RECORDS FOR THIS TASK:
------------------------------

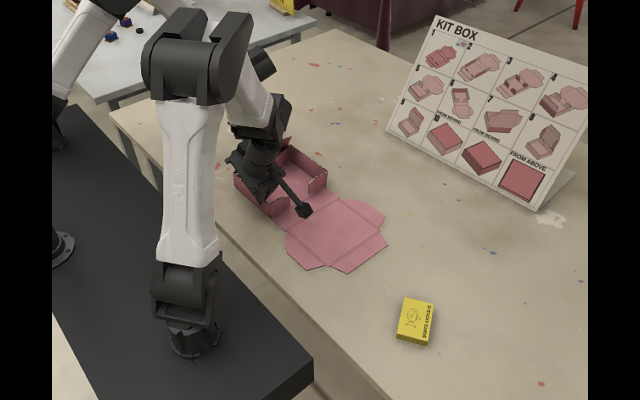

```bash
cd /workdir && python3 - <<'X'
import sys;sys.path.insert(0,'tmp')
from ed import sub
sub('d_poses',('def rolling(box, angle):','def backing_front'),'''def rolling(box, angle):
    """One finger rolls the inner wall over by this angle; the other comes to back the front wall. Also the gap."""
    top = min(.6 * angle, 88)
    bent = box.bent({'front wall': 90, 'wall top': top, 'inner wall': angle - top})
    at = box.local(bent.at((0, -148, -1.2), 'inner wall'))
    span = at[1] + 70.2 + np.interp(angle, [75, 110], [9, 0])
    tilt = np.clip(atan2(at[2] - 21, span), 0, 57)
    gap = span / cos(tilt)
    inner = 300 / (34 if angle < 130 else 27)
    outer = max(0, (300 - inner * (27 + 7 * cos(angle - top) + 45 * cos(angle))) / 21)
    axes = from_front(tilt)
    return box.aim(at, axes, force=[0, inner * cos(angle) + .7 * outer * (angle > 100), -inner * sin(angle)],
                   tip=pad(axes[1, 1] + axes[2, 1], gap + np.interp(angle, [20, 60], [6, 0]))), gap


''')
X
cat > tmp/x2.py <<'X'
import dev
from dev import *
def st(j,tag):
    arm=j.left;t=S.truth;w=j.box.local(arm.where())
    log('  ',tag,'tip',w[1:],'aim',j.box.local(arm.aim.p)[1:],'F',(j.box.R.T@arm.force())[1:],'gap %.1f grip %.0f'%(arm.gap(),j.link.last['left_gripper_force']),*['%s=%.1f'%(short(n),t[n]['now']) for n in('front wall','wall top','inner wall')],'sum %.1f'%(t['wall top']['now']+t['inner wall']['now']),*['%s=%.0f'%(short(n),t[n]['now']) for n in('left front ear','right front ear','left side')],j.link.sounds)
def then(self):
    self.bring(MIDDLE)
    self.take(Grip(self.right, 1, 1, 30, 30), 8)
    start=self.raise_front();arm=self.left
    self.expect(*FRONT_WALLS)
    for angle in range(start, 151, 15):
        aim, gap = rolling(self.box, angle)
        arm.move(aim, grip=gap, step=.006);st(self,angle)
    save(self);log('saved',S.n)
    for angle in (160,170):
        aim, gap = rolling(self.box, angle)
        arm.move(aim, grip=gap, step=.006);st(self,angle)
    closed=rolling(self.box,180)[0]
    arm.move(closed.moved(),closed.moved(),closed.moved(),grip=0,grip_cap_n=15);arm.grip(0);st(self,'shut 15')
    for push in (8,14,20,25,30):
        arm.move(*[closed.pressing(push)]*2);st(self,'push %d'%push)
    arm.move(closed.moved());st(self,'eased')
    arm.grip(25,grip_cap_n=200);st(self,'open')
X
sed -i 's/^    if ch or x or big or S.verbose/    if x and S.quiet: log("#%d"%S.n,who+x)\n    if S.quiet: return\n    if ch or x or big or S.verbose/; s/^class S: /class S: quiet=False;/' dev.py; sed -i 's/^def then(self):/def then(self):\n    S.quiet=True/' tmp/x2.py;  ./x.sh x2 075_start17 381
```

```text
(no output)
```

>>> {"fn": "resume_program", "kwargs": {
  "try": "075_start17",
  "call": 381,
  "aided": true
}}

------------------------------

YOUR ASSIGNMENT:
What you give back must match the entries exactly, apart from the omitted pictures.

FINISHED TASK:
```bash
cd /workdir && python3 - <<'X'
import sys;sys.path.insert(0,'tmp')
from ed import sub
sub('d_poses',('def rolling(box, angle):','def backing_front'),'''def rolling(box, angle):
    """One finger rolls the inner wall over by this angle; the other comes to back the front wall. Also the gap."""
    top = min(.6 * angle, 88)
    bent = box.bent({'front wall': 90, 'wall top': top, 'inner wall': angle - top})
    at = box.local(bent.at((0, -148, -1.2), 'inner wall'))
    span = at[1] + 70.2 + np.interp(angle, [75, 110], [9, 0])
    tilt = np.clip(atan2(at[2] - 21, span), 0, 57)
    gap = span / cos(tilt)
    inner = 300 / (34 if angle < 130 else 27)
    outer = max(0, (300 - inner * (27 + 7 * cos(angle - top) + 45 * cos(angle))) / 21)
    axes = from_front(tilt)
    return box.aim(at, axes, force=[0, inner * cos(angle) + .7 * outer * (angle > 100), -inner * sin(angle)],
                   tip=pad(axes[1, 1] + axes[2, 1], gap + np.interp(angle, [20, 60], [6, 0]))), gap


''')
X
cat > tmp/x2.py <<'X'
import dev
from dev import *
def st(j,tag):
    arm=j.left;t=S.truth;w=j.box.local(arm.where())
    log('  ',tag,'tip',w[1:],'aim',j.box.local(arm.aim.p)[1:],'F',(j.box.R.T@arm.force())[1:],'gap %.1f grip %.0f'%(arm.gap(),j.link.last['left_gripper_force']),*['%s=%.1f'%(short(n),t[n]['now']) for n in('front wall','wall top','inner wall')],'sum %.1f'%(t['wall top']['now']+t['inner wall']['now']),*['%s=%.0f'%(short(n),t[n]['now']) for n in('left front ear','right front ear','left side')],j.link.sounds)
def then(self):
    self.bring(MIDDLE)
    self.take(Grip(self.right, 1, 1, 30, 30), 8)
    start=self.raise_front();arm=self.left
    self.expect(*FRONT_WALLS)
    for angle in range(start, 151, 15):
        aim, gap = rolling(self.box, angle)
        arm.move(aim, grip=gap, step=.006);st(self,angle)
    save(self);log('saved',S.n)
    for angle in (160,170):
        aim, gap = rolling(self.box, angle)
        arm.move(aim, grip=gap, step=.006);st(self,angle)
    closed=rolling(self.box,180)[0]
    arm.move(closed.moved(),closed.moved(),closed.moved(),grip=0,grip_cap_n=15);arm.grip(0);st(self,'shut 15')
    for push in (8,14,20,25,30):
        arm.move(*[closed.pressing(push)]*2);st(self,'push %d'%push)
    arm.move(closed.moved());st(self,'eased')
    arm.grip(25,grip_cap_n=200);st(self,'open')
X
sed -i 's/^    if ch or x or big or S.verbose/    if x and S.quiet: log("#%d"%S.n,who+x)\n    if S.quiet: return\n    if ch or x or big or S.verbose/; s/^class S: /class S: quiet=False;/' dev.py; sed -i 's/^def then(self):/def then(self):\n    S.quiet=True/' tmp/x2.py;  ./x.sh x2 075_start17 381
```

```text
(no output)
```

>>> {"fn": "resume_program", "kwargs": {
  "try": "075_start17",
  "call": 381,
  "aided": true
}}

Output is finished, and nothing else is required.